The G7 meeting this weekend will bring to many a final flicker of hope. Hope that their
shares will once again rise to new highs if someone puts the global problems to rest. We
may see the silent capitulation of the IMF and its subjugation to the G7 itself as a reporting
body. We will hear calls for boosting up the IMF and the leaders of the G7 will hope that the
world will once again believe in this fallen angel of mercy. We may even hear grand new
proposals for restructuring the world monetary system and there will be some closet
aspirations that even suggest a one-world currency, but not publicly as yet. All these
announcements are possible along with the IMF "liquefying" its own assets, which is a
code word for selling off its gold reserves. In the end, any rally will still be merely a relief,
but we cannot hope for the impossible.>>



To: Defrocked who wrote (7553)10/4/1998 10:19:00 AM
From: Tommaso  Read Replies (1) | Respond to of 86076
 
Hard to see why you call your very interesting post "off-topic."

When John Templeton began investing in Japan, stocks of companies like Hitachi were trading at P/Es of 3 to 6. With the Nikkei at 13,000, down what is it? close to 70%? P/Es are still higher than US companies, though sometimes one is told that the Japanese figure these things differently.

If Japan could return to great profitability, perhaps current stock prices would be justified, but until that happens they cannot be justified at present levels, low as they seem in comparison to ten years ago. A Nikkei of 7,000 is not unthinkable. Nor is a Dow of 3,500.



To: Defrocked who wrote (7553)10/4/1998 11:12:00 AM
From: Joseph G.  Respond to of 86076
 
Well, I think no one can really know what are the chances, as they will depend on decisions not yet made by "the leaders", and the recent history is not that encouraging.

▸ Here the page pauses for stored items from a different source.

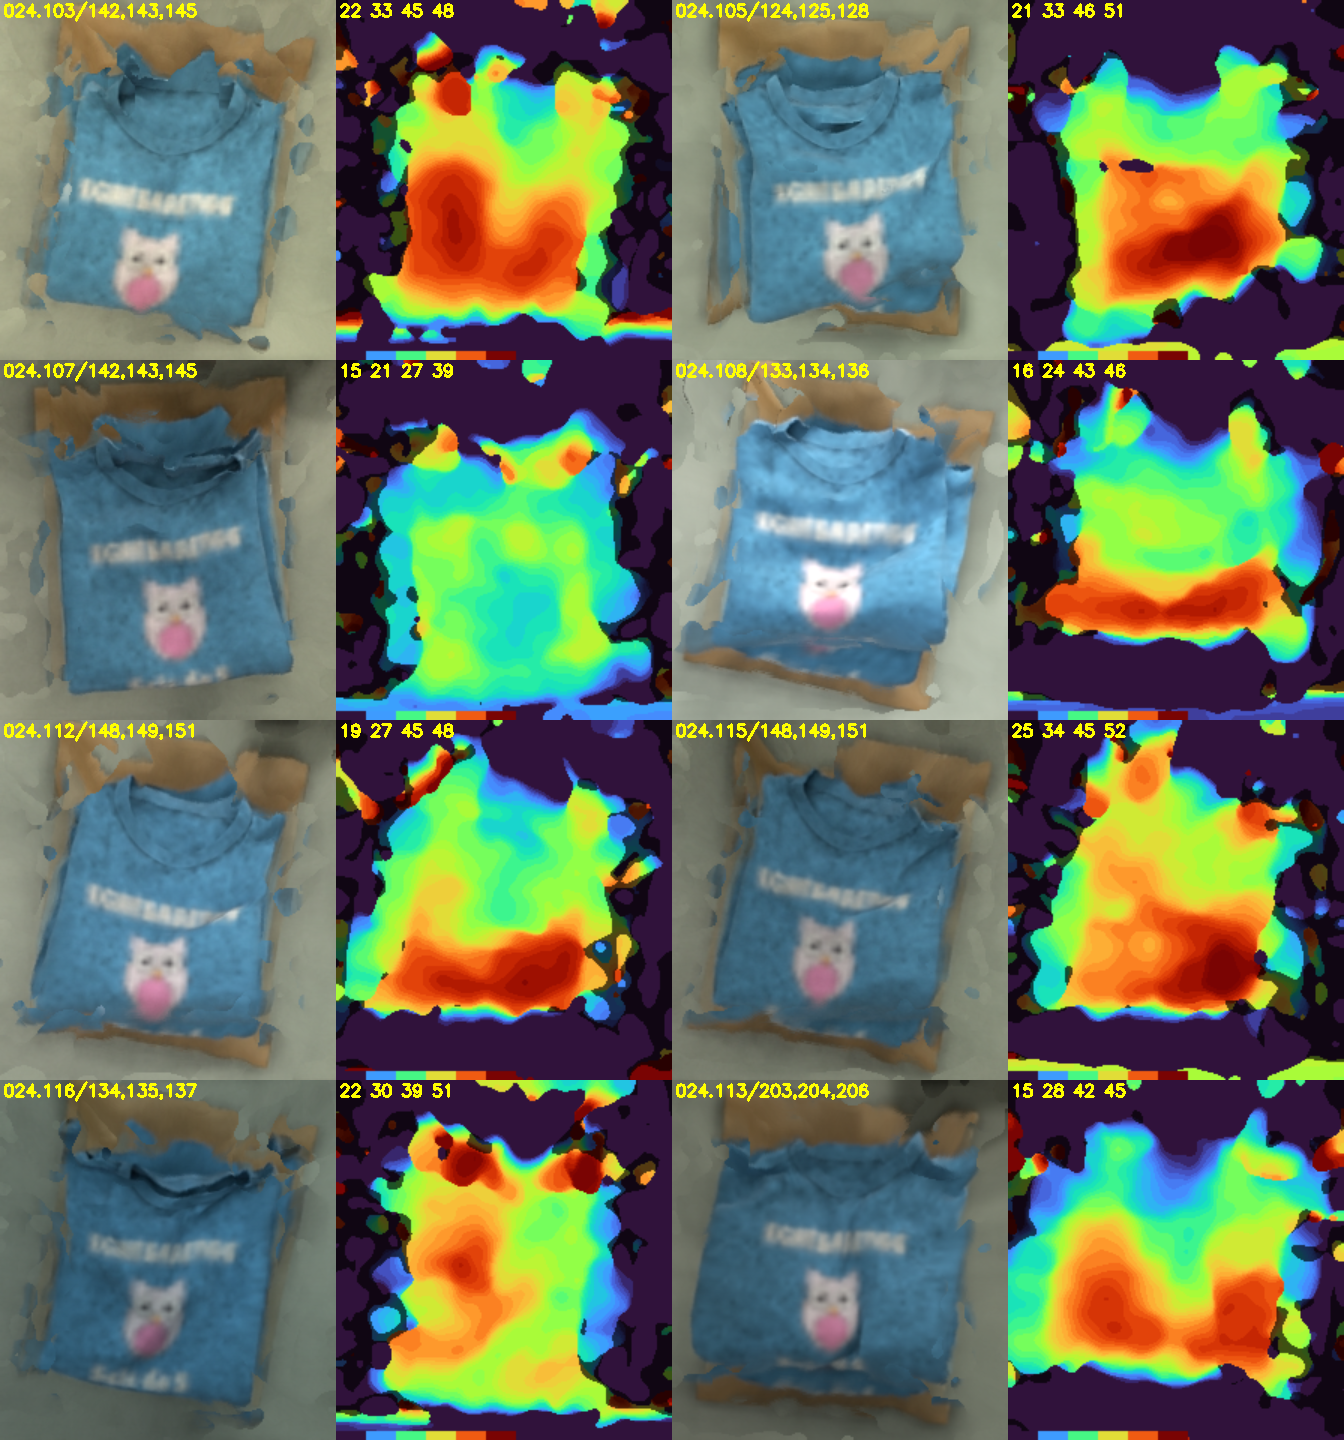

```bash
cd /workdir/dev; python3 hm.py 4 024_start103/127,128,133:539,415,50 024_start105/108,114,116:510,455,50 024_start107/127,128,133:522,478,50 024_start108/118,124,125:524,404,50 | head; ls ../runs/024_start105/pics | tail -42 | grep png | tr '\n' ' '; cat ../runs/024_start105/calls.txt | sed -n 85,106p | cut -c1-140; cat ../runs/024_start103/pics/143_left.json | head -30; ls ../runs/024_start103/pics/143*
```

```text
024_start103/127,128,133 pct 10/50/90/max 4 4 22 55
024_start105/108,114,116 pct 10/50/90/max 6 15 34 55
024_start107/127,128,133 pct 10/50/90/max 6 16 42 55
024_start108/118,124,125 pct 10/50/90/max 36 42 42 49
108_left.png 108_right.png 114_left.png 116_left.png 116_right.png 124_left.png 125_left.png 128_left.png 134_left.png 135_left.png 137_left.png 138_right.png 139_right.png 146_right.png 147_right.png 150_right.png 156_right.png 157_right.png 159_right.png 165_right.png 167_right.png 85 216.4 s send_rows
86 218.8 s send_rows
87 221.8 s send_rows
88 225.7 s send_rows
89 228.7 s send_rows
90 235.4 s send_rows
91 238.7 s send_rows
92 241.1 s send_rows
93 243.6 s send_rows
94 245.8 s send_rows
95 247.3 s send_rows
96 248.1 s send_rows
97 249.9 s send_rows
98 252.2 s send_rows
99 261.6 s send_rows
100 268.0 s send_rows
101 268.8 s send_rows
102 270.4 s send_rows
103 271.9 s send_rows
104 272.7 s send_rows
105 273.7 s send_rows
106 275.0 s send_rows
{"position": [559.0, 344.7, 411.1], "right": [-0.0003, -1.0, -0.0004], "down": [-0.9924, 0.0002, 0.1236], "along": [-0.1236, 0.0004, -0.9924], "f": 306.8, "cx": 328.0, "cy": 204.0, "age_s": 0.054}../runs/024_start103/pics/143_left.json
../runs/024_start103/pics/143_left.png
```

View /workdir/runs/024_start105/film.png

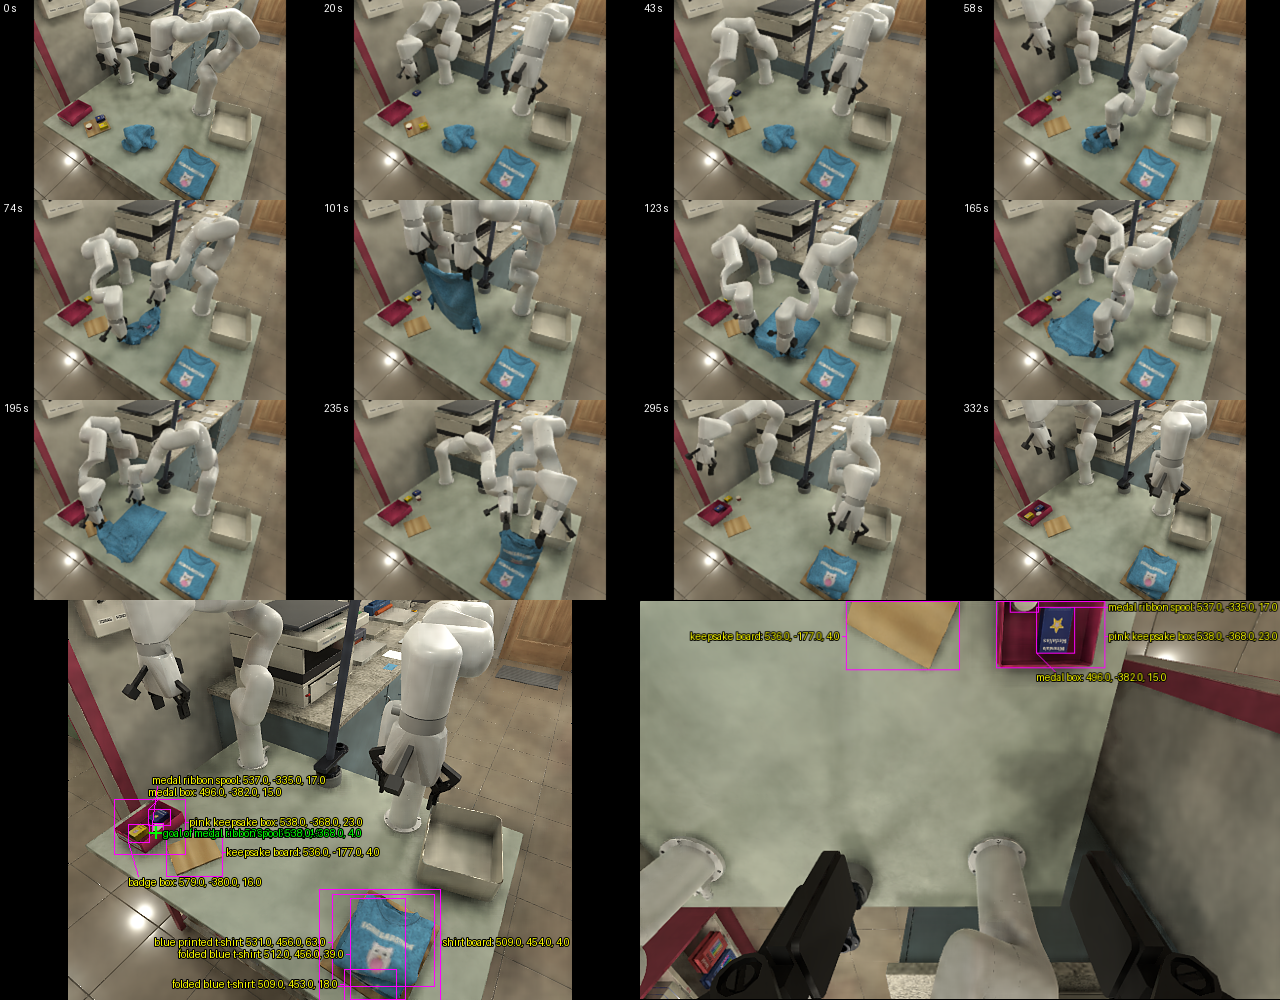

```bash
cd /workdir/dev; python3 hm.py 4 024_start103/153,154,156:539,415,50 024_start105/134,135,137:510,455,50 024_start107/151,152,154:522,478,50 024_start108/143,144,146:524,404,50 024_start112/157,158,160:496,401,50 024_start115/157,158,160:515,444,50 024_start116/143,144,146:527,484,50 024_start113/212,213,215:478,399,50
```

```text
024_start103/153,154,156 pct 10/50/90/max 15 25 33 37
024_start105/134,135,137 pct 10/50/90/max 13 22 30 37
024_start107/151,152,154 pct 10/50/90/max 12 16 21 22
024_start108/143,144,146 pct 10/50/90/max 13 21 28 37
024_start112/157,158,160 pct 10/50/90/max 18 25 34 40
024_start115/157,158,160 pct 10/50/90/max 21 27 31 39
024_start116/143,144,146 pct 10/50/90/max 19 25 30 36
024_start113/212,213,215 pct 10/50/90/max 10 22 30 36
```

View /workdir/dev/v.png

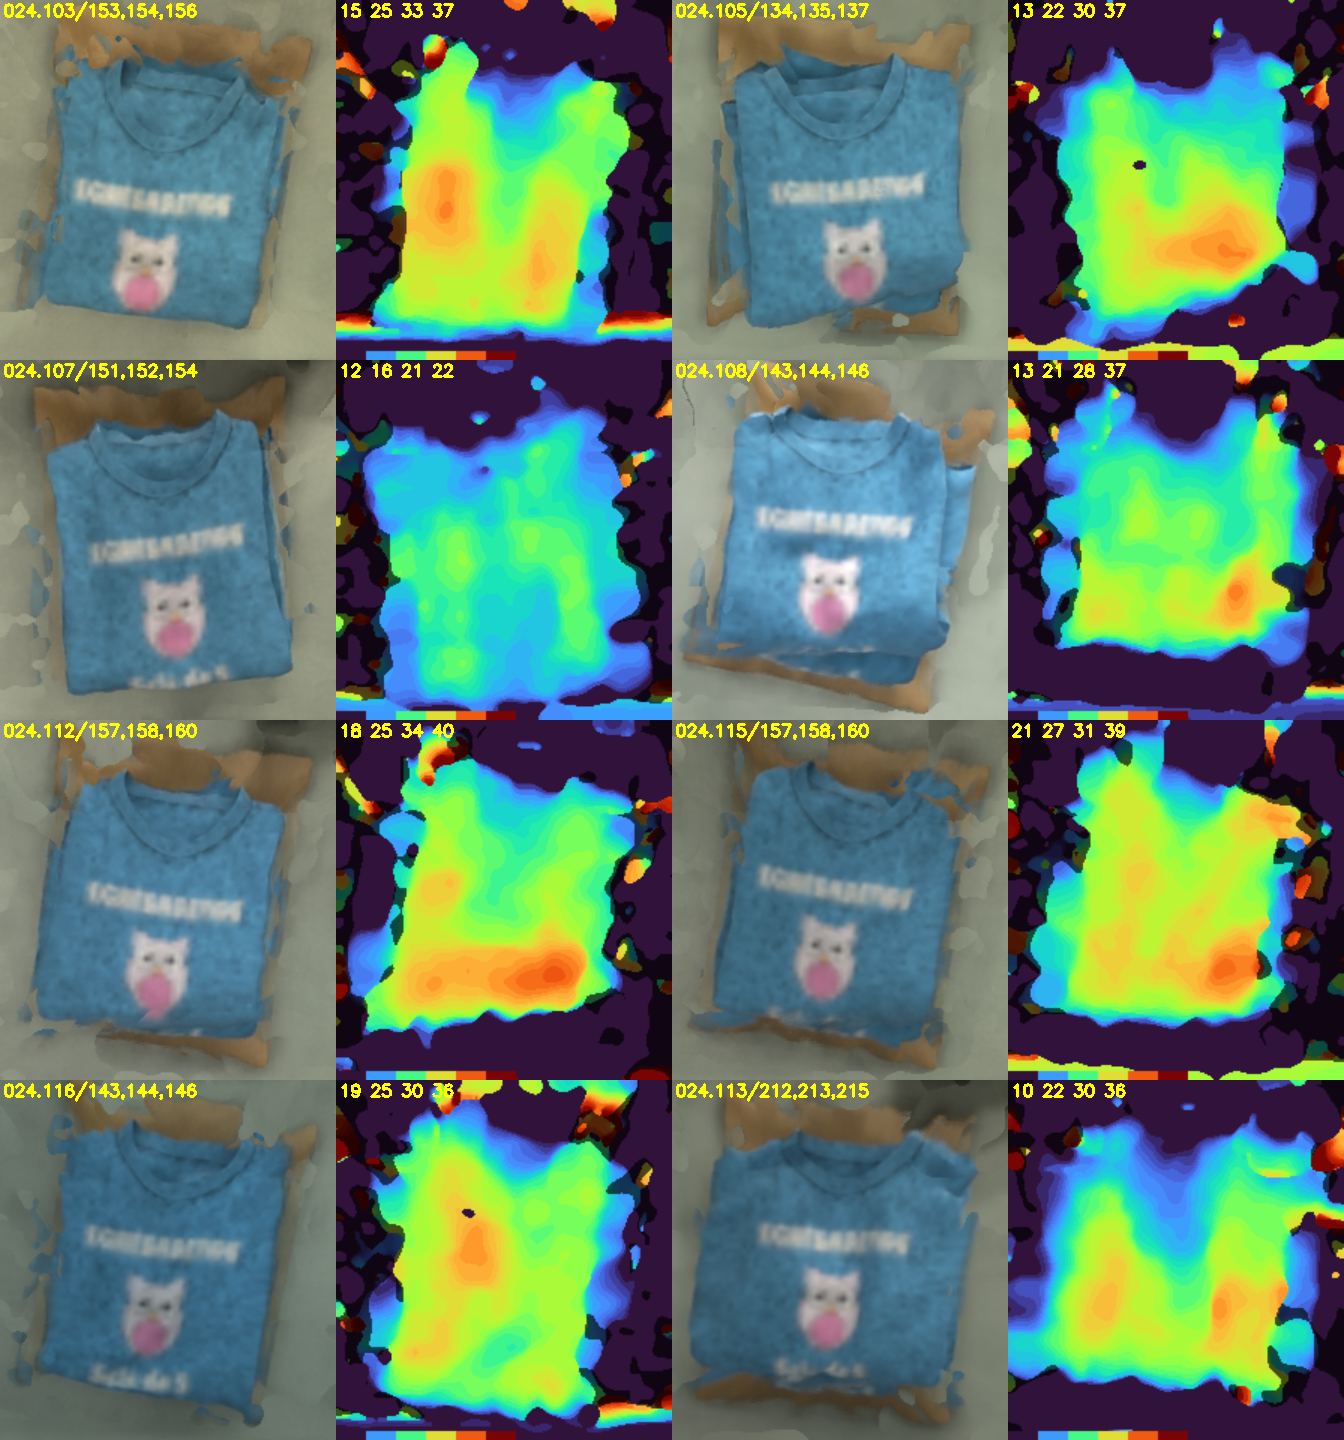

OTOH, IMO the chances that there will be at least one Q of negative US real GDP growth is near 100%, and we already have a negative Y/Y SP500 earnings growth. And a positive 2.5% would be just equal to current CPI inflation, which has been adjusted down near 1%. As you know GDP numbers are usually real, after inflation, but earnings numbers are not adjusted for inflation.



To: Defrocked who wrote (7553)10/4/1998 2:42:00 PM
From: posthumousone  Read Replies (3) | Respond to of 86076
 
ramblings from a lurker----- at work when we do the weekly lotto office pool it has been decided that confronted with the two choices (all CASH up front, or spread out over 20years) that its SO obvious to take it now....why?

"i can put it in the market and today and get guaranteed 20% returns"

my 15 or so co-workers are all very small time investors...but sort of points out what glimpsing at a newspaper now and then can be dangerous thing"

i'm not saying that is the wrong choice to make, but that the underlying logic isn't sound

BTW. what would you choose? guaranteed payments over 20 years period of time regardless of market conditions or everything (reduced of course compared to total over 20 years) now?